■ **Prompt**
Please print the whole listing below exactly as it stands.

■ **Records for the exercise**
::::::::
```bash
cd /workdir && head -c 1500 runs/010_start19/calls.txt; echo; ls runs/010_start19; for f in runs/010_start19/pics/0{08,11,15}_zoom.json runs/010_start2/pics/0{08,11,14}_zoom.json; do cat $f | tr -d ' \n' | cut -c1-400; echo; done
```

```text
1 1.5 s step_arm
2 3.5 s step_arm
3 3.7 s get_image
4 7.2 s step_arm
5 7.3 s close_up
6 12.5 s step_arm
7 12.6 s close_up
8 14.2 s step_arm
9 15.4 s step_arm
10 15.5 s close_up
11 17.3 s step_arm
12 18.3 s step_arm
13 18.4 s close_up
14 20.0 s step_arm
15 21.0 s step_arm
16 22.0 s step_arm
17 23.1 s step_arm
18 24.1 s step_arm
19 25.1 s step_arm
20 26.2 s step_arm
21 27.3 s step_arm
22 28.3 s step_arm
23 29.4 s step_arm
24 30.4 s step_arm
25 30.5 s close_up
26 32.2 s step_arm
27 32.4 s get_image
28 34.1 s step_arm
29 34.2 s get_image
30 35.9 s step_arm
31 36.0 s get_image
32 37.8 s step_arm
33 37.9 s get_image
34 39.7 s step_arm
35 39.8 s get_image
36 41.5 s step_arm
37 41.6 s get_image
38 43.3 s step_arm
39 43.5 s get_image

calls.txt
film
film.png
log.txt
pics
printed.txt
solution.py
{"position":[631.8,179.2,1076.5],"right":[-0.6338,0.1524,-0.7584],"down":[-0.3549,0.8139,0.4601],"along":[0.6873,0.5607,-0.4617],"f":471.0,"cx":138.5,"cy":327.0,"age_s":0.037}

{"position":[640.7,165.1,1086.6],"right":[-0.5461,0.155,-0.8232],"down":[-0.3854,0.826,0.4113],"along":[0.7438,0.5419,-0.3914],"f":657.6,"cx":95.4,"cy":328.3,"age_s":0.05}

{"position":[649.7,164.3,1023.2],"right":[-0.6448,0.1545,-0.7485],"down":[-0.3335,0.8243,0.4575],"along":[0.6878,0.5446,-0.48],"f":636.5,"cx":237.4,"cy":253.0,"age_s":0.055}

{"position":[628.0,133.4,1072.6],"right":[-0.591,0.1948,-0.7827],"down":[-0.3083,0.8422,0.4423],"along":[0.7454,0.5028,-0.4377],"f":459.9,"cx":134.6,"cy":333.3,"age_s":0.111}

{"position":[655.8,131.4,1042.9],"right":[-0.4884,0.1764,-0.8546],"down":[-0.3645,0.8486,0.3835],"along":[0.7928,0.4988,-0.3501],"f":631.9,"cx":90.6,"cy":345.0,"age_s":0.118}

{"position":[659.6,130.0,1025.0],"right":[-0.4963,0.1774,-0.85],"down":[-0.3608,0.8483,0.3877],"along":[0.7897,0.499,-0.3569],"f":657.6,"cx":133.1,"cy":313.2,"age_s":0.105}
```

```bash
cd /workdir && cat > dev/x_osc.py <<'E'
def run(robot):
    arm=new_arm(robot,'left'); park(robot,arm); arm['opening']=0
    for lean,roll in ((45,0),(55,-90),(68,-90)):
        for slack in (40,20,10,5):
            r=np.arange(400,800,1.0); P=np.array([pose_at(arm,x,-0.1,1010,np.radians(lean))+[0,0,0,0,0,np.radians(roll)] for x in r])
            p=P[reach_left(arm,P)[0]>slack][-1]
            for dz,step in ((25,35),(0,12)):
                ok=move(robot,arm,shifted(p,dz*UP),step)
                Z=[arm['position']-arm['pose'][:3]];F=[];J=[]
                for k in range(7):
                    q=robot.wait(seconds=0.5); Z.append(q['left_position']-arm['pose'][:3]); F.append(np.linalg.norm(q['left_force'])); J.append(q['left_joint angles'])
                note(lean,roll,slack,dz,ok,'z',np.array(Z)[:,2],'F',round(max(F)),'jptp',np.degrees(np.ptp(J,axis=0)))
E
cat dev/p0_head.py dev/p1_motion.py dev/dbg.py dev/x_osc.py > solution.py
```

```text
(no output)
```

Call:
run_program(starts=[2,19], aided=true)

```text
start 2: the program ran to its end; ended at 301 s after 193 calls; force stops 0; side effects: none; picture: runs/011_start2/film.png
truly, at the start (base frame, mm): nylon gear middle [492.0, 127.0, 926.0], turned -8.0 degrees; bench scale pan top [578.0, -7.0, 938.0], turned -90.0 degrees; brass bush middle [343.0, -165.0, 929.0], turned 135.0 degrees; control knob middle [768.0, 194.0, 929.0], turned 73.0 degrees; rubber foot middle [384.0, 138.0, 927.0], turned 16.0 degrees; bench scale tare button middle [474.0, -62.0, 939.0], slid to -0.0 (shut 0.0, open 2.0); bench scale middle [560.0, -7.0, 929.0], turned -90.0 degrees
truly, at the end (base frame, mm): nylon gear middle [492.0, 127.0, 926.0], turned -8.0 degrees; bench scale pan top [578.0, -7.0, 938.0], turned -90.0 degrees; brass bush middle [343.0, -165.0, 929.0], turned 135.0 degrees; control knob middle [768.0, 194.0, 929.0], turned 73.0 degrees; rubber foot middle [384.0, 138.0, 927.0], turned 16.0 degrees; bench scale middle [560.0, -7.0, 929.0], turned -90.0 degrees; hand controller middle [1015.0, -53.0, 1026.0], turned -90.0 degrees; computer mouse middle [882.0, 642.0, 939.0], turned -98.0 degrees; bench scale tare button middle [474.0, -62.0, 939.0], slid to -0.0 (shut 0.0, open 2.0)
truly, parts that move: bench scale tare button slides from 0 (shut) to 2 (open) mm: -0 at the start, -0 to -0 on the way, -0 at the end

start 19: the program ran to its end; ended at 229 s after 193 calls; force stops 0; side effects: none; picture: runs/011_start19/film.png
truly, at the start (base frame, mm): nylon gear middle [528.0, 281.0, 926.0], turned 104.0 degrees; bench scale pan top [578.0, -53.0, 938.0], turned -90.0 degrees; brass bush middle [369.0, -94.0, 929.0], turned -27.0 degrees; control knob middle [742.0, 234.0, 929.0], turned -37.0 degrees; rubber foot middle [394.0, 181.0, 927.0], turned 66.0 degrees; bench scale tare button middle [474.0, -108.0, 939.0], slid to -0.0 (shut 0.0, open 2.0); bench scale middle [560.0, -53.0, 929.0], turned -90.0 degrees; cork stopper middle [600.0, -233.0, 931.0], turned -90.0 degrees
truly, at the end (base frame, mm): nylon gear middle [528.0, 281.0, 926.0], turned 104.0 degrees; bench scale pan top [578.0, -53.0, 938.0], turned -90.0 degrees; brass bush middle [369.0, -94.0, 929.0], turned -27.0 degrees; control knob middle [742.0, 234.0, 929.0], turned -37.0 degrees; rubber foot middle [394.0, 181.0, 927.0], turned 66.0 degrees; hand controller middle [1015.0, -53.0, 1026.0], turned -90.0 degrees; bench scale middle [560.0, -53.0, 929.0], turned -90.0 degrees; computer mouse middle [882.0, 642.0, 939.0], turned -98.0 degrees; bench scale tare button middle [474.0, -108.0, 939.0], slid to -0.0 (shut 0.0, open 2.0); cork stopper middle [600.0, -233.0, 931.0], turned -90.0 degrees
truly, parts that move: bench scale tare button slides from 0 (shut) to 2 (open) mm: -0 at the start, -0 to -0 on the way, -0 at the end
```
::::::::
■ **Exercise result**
```bash
cd /workdir && head -c 1500 runs/010_start19/calls.txt; echo; ls runs/010_start19; for f in runs/010_start19/pics/0{08,11,15}_zoom.json runs/010_start2/pics/0{08,11,14}_zoom.json; do cat $f | tr -d ' \n' | cut -c1-400; echo; done
```

```text
1 1.5 s step_arm
2 3.5 s step_arm
3 3.7 s get_image
4 7.2 s step_arm
5 7.3 s close_up
6 12.5 s step_arm
7 12.6 s close_up
8 14.2 s step_arm
9 15.4 s step_arm
10 15.5 s close_up
11 17.3 s step_arm
12 18.3 s step_arm
13 18.4 s close_up
14 20.0 s step_arm
15 21.0 s step_arm
16 22.0 s step_arm
17 23.1 s step_arm
18 24.1 s step_arm
19 25.1 s step_arm
20 26.2 s step_arm
21 27.3 s step_arm
22 28.3 s step_arm
23 29.4 s step_arm
24 30.4 s step_arm
25 30.5 s close_up
26 32.2 s step_arm
27 32.4 s get_image
28 34.1 s step_arm
29 34.2 s get_image
30 35.9 s step_arm
31 36.0 s get_image
32 37.8 s step_arm
33 37.9 s get_image
34 39.7 s step_arm
35 39.8 s get_image
36 41.5 s step_arm
37 41.6 s get_image
38 43.3 s step_arm
39 43.5 s get_image

calls.txt
film
film.png
log.txt
pics
printed.txt
solution.py
{"position":[631.8,179.2,1076.5],"right":[-0.6338,0.1524,-0.7584],"down":[-0.3549,0.8139,0.4601],"along":[0.6873,0.5607,-0.4617],"f":471.0,"cx":138.5,"cy":327.0,"age_s":0.037}

{"position":[640.7,165.1,1086.6],"right":[-0.5461,0.155,-0.8232],"down":[-0.3854,0.826,0.4113],"along":[0.7438,0.5419,-0.3914],"f":657.6,"cx":95.4,"cy":328.3,"age_s":0.05}

{"position":[649.7,164.3,1023.2],"right":[-0.6448,0.1545,-0.7485],"down":[-0.3335,0.8243,0.4575],"along":[0.6878,0.5446,-0.48],"f":636.5,"cx":237.4,"cy":253.0,"age_s":0.055}

{"position":[628.0,133.4,1072.6],"right":[-0.591,0.1948,-0.7827],"down":[-0.3083,0.8422,0.4423],"along":[0.7454,0.5028,-0.4377],"f":459.9,"cx":134.6,"cy":333.3,"age_s":0.111}

{"position":[655.8,131.4,1042.9],"right":[-0.4884,0.1764,-0.8546],"down":[-0.3645,0.8486,0.3835],"along":[0.7928,0.4988,-0.3501],"f":631.9,"cx":90.6,"cy":345.0,"age_s":0.118}

{"position":[659.6,130.0,1025.0],"right":[-0.4963,0.1774,-0.85],"down":[-0.3608,0.8483,0.3877],"along":[0.7897,0.499,-0.3569],"f":657.6,"cx":133.1,"cy":313.2,"age_s":0.105}
```

```bash
cd /workdir && cat > dev/x_osc.py <<'E'
def run(robot):
    arm=new_arm(robot,'left'); park(robot,arm); arm['opening']=0
    for lean,roll in ((45,0),(55,-90),(68,-90)):
        for slack in (40,20,10,5):
            r=np.arange(400,800,1.0); P=np.array([pose_at(arm,x,-0.1,1010,np.radians(lean))+[0,0,0,0,0,np.radians(roll)] for x in r])
            p=P[reach_left(arm,P)[0]>slack][-1]
            for dz,step in ((25,35),(0,12)):
                ok=move(robot,arm,shifted(p,dz*UP),step)
                Z=[arm['position']-arm['pose'][:3]];F=[];J=[]
                for k in range(7):
                    q=robot.wait(seconds=0.5); Z.append(q['left_position']-arm['pose'][:3]); F.append(np.linalg.norm(q['left_force'])); J.append(q['left_joint angles'])
                note(lean,roll,slack,dz,ok,'z',np.array(Z)[:,2],'F',round(max(F)),'jptp',np.degrees(np.ptp(J,axis=0)))
E
cat dev/p0_head.py dev/p1_motion.py dev/dbg.py dev/x_osc.py > solution.py
```

```text
(no output)
```

Call:
run_program(starts=[2,19], aided=true)

```text
start 2: the program ran to its end; ended at 301 s after 193 calls; force stops 0; side effects: none; picture: runs/011_start2/film.png
truly, at the start (base frame, mm): nylon gear middle [492.0, 127.0, 926.0], turned -8.0 degrees; bench scale pan top [578.0, -7.0, 938.0], turned -90.0 degrees; brass bush middle [343.0, -165.0, 929.0], turned 135.0 degrees; control knob middle [768.0, 194.0, 929.0], turned 73.0 degrees; rubber foot middle [384.0, 138.0, 927.0], turned 16.0 degrees; bench scale tare button middle [474.0, -62.0, 939.0], slid to -0.0 (shut 0.0, open 2.0); bench scale middle [560.0, -7.0, 929.0], turned -90.0 degrees
truly, at the end (base frame, mm): nylon gear middle [492.0, 127.0, 926.0], turned -8.0 degrees; bench scale pan top [578.0, -7.0, 938.0], turned -90.0 degrees; brass bush middle [343.0, -165.0, 929.0], turned 135.0 degrees; control knob middle [768.0, 194.0, 929.0], turned 73.0 degrees; rubber foot middle [384.0, 138.0, 927.0], turned 16.0 degrees; bench scale middle [560.0, -7.0, 929.0], turned -90.0 degrees; hand controller middle [1015.0, -53.0, 1026.0], turned -90.0 degrees; computer mouse middle [882.0, 642.0, 939.0], turned -98.0 degrees; bench scale tare button middle [474.0, -62.0, 939.0], slid to -0.0 (shut 0.0, open 2.0)
truly, parts that move: bench scale tare button slides from 0 (shut) to 2 (open) mm: -0 at the start, -0 to -0 on the way, -0 at the end

start 19: the program ran to its end; ended at 229 s after 193 calls; force stops 0; side effects: none; picture: runs/011_start19/film.png
truly, at the start (base frame, mm): nylon gear middle [528.0, 281.0, 926.0], turned 104.0 degrees; bench scale pan top [578.0, -53.0, 938.0], turned -90.0 degrees; brass bush middle [369.0, -94.0, 929.0], turned -27.0 degrees; control knob middle [742.0, 234.0, 929.0], turned -37.0 degrees; rubber foot middle [394.0, 181.0, 927.0], turned 66.0 degrees; bench scale tare button middle [474.0, -108.0, 939.0], slid to -0.0 (shut 0.0, open 2.0); bench scale middle [560.0, -53.0, 929.0], turned -90.0 degrees; cork stopper middle [600.0, -233.0, 931.0], turned -90.0 degrees
truly, at the end (base frame, mm): nylon gear middle [528.0, 281.0, 926.0], turned 104.0 degrees; bench scale pan top [578.0, -53.0, 938.0], turned -90.0 degrees; brass bush middle [369.0, -94.0, 929.0], turned -27.0 degrees; control knob middle [742.0, 234.0, 929.0], turned -37.0 degrees; rubber foot middle [394.0, 181.0, 927.0], turned 66.0 degrees; hand controller middle [1015.0, -53.0, 1026.0], turned -90.0 degrees; bench scale middle [560.0, -53.0, 929.0], turned -90.0 degrees; computer mouse middle [882.0, 642.0, 939.0], turned -98.0 degrees; bench scale tare button middle [474.0, -108.0, 939.0], slid to -0.0 (shut 0.0, open 2.0); cork stopper middle [600.0, -233.0, 931.0], turned -90.0 degrees
truly, parts that move: bench scale tare button slides from 0 (shut) to 2 (open) mm: -0 at the start, -0 to -0 on the way, -0 at the end
```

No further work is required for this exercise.